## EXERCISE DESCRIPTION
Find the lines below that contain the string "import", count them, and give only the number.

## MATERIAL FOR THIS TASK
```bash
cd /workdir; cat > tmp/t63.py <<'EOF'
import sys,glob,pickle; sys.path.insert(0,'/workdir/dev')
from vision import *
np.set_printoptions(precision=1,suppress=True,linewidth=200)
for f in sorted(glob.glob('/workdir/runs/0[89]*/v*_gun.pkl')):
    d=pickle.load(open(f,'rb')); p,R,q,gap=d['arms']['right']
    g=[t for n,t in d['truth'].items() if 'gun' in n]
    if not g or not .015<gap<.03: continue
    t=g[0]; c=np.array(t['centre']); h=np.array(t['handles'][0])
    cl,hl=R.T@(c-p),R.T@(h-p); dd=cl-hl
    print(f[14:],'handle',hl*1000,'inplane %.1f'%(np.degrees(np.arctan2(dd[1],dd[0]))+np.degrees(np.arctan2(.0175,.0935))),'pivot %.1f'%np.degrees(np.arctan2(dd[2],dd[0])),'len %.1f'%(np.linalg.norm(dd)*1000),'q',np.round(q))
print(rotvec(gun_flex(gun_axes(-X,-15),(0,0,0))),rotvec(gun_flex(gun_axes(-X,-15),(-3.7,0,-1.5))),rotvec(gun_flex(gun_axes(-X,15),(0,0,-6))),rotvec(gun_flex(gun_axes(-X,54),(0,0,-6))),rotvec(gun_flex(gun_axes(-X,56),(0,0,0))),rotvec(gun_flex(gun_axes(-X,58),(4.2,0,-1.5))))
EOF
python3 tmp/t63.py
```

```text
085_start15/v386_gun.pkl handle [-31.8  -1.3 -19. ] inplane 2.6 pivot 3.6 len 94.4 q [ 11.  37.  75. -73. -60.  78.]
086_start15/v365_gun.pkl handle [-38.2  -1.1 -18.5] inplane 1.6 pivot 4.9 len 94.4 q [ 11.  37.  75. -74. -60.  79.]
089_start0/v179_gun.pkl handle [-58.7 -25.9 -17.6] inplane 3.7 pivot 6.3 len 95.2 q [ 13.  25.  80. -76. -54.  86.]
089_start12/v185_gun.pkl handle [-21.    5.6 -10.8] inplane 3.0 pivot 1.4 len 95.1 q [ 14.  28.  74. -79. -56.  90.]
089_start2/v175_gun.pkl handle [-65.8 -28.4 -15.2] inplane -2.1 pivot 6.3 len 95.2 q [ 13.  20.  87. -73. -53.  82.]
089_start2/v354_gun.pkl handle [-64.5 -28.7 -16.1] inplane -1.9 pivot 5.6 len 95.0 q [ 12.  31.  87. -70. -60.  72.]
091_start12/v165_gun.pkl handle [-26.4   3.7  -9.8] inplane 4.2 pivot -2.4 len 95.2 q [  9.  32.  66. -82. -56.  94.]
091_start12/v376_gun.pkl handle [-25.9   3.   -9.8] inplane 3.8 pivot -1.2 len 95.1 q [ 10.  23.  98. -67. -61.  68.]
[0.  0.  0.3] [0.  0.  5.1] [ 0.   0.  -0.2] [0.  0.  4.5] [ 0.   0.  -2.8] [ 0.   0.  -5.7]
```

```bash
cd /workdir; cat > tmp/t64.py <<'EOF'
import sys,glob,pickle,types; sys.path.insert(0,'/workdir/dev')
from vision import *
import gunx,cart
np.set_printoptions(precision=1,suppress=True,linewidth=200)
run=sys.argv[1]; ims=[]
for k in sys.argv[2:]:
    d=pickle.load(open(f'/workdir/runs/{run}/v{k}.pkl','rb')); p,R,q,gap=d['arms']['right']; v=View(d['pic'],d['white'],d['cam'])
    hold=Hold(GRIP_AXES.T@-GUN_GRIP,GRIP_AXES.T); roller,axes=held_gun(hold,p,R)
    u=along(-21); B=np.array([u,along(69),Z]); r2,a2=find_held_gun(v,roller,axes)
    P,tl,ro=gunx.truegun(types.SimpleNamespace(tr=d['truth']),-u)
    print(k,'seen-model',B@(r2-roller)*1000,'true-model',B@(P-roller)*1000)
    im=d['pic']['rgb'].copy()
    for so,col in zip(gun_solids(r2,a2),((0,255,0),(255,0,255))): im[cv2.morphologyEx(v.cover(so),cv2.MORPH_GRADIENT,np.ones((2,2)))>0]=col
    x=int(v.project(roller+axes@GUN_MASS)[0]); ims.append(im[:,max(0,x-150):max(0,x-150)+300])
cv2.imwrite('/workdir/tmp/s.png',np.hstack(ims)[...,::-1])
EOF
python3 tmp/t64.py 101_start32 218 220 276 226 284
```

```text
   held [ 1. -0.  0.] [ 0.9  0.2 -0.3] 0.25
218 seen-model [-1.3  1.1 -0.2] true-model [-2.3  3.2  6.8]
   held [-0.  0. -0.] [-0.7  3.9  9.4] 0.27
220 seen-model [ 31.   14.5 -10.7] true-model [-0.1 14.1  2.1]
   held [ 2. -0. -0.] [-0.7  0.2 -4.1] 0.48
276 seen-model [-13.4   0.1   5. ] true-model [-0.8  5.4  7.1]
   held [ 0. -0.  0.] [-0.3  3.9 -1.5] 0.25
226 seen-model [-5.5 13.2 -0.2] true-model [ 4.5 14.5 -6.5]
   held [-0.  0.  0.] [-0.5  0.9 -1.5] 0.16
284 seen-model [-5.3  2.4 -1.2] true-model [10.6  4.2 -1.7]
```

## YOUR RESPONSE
5